Google Gems for the Week of 19 February, 2024

February 27, 2024

green-dino_thumbThis essay is the work of a dumb humanoid. No smart software required.

This week’s edition of Google Gems focuses on a Hope Diamond and a handful of lesser stones. Let’s go.

THE HOPE DIAMOND

In the chaos of the AI Gold Rush, horses fall and wizard engineers realize that they left their common sense in the saloon. Here’s the Hope Diamond from the Google.

The world’s largest online advertising agency created smart software with a lot of math, dump trucks filled with data, and wizards who did not recall that certain historical figures in the US were not of color. “Google Says Its AI Image-Generator Would Sometimes Overcompensate for Diversity,” an Associated Press story, explains in very gentle rhetoric that its super sophisticate brain and DeepMind would get the race of historical figures wrong. I think this means that Ben Franklin could look like a Zulu prince or George Washington might have some resemblance to Rama (blue skin, bow, arrow, and snappy hat).

My favorite search and retrieval expert Prabhakar Raghavan (famous for his brilliant lecture in Paris about the now renamed Bard) indicated that Google’s image rendering system did not hit the bull’s eye. No, Dr. Raghavan, the digital arrow pierced the micrometer thin plastic wrap of Google’s super sophisticated, quantum supremacy, gee-whiz technology.

image

The message I received from Google when I asked for an illustration of John Hancock, an American historical figure. Too bad because this request goes against Google’s policies. Yep, wizards infused with the high school science club management method.

More important, however, was how Google’s massive stumble complemented OpenAI’s ChatGPT wonkiness. I want to award the Hope Diamond Award for AI Ineptitude to both Google and OpenAI. But, alas, there is just one Hope Diamond. The award goes to the quantumly supreme outfit Google.

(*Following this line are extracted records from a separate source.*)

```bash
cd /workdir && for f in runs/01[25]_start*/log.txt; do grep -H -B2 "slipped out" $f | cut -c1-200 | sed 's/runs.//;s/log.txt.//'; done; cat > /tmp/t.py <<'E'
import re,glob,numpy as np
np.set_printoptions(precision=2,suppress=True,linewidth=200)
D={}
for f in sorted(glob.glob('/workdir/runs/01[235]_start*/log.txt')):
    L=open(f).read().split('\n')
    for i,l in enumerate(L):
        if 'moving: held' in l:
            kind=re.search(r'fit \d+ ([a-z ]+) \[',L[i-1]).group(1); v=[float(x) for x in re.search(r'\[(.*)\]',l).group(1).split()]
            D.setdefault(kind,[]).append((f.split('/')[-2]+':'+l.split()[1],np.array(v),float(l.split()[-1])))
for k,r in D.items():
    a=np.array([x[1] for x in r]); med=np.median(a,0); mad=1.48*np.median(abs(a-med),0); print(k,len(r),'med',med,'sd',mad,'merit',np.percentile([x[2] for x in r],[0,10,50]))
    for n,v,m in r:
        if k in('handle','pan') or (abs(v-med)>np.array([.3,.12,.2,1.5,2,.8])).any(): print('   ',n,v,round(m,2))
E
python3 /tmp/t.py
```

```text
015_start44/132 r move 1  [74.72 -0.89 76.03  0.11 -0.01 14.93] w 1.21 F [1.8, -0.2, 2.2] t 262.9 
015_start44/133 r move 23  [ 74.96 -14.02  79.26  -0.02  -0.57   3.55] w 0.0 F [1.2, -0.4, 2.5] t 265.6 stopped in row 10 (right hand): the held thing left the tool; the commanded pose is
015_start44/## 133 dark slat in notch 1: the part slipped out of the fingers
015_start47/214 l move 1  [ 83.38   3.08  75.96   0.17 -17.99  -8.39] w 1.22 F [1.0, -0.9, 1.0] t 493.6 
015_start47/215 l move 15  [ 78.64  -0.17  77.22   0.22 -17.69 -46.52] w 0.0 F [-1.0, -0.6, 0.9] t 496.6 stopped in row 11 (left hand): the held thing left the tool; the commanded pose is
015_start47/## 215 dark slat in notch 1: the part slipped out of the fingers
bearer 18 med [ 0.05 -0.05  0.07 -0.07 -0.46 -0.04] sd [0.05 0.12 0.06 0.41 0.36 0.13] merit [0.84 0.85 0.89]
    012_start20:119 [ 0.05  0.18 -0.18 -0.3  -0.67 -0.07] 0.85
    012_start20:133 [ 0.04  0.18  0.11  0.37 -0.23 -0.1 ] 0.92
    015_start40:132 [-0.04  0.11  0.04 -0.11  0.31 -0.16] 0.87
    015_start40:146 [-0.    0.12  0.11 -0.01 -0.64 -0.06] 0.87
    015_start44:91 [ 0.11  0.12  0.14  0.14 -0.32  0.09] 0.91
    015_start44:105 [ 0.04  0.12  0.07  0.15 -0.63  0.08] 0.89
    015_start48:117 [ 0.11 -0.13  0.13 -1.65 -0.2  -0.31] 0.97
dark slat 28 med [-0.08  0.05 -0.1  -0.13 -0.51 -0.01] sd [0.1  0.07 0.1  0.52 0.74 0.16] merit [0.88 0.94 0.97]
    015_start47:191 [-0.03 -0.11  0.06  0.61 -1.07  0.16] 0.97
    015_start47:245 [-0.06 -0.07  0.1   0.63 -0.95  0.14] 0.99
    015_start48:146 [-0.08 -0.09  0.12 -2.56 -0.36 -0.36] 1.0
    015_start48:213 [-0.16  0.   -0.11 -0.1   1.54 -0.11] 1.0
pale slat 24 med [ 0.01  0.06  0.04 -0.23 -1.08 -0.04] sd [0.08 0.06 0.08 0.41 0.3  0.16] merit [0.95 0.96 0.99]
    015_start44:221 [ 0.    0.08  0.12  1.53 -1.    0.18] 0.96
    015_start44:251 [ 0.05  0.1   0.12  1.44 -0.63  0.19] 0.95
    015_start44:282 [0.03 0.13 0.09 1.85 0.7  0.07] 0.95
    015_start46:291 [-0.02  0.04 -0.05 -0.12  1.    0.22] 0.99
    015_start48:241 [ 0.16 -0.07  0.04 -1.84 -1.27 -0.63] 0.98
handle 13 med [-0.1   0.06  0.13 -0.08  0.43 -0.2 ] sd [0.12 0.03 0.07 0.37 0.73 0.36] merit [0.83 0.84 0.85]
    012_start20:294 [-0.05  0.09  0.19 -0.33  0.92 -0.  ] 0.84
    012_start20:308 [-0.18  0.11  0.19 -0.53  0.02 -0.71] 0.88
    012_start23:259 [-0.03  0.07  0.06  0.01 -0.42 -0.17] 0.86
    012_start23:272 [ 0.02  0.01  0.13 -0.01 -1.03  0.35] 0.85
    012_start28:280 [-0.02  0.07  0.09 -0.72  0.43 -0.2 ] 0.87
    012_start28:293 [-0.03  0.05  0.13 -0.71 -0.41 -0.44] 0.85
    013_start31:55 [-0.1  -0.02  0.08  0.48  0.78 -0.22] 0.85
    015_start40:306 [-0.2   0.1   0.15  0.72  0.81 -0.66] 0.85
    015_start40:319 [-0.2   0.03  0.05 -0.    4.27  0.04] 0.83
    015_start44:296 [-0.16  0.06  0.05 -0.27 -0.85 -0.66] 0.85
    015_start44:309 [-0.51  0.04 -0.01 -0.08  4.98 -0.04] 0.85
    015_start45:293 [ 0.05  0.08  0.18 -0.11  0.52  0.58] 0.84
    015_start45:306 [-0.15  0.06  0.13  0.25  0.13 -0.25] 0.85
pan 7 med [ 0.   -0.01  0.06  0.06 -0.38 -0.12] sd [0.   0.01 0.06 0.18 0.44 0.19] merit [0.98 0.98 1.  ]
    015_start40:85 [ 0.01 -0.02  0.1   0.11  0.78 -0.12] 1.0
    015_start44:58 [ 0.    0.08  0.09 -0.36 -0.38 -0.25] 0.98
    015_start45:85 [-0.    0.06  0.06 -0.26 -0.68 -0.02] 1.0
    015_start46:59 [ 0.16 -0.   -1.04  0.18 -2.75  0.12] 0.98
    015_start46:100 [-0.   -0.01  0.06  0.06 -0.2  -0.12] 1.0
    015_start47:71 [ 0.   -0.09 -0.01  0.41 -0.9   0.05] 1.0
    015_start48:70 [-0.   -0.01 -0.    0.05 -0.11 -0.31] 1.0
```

[Note: I did not quote from the AP story. Why? Years ago the outfit threatened to sue people who use their stories’ words. Okay, no problemo, even though the newspaper for which I once worked supported this outfit in the days of “real” news, not recycled blog posts. I listen, but I do not forget some things. I wonder if the AP knows that Google Chrome can finish a “real” journalist’s sentences for he/him/she/her/it/them. Read about this “feature” at this link.]

Here are my reasons:

  1. Google is in catch-up mode and like those in the old Gold Rush, some fall from their horses and get up close and personal with hooves. How do those affect the body of a wizard? I have never fallen from a horse, but I saw a fellow get trampled when I lived in Campinas, Brazil. I recall there was a lot of screaming and blood. Messy.
  2. Google’s arrogance and intellectual sophistication cannot prevent incredible gaffes. A company with a mixed record of managing diversity, equity, etc. has demonstrated why Xooglers like Dr. Timnit Gebru find the company “interesting.” I don’t think Google is interesting. I think it is disappointing, particularly in the racial sensitivity department.
  3. For years I have explained that Google operates via the high school science club management method. What’s cute when one is 14 loses its charm when those using the method have been at it for a quarter century. It’s time to put on the big boy pants.

OTHER LITTLE GEMMAS

The previous week revealed a dirt trail with some sharp stones and thorny bushes. Here’s a quick selection of the sharpest and thorniest:

  1. The Google is running webinars to inform publishers about life after their wonderful long-lived cookies. Read more at Fipp.com.
  2. Google has released a small model as open source. What about the big model with the diversity quirk? Well, no. Read more at the weird green Verge thing.
  3. Google cares about  AI safety. Yeah, believe it or not. Read more about this PR move on Techcrunch.
  4. Web search competitors will fail. This is a little stone. Yep, a kidney stone for those who don’t recall Neeva. Read more at Techpolicy.
  5. Did Google really pay $60 million to get that outstanding Reddit content. Wow. Maybe Google looks at different sub reddits than my research team does. Read more about it in 9 to 5 Google.
  6. What happens when an uninformed person uses the Google Cloud? Answer: Sticker shock. More about this estimable method in The Register.
  7. Some spoil sport finds traffic lights informed with Google’s smart software annoying. That’s hard to believe. Read more at this link.
  8. Google pointed out in a court filing that DuckDuckGo was a meta search system (that is, a search interface to other firm’s indexes) and Neeva was a loser crafted by Xooglers. Read more at this link.

No Google Hope Diamond report would be complete without pointing out that the online advertising giant will roll out its smart software to companies. Read more at this link. Let’s hope the wizards figure out that historical figures often have quite specific racial characteristics like Rama.

I wanted to include an image of Google’s rendering of a signer of the Declaration of Independence. What you see in the illustration above is what I got. Wow. I have more “gemmas”, but I just don’t want to present them.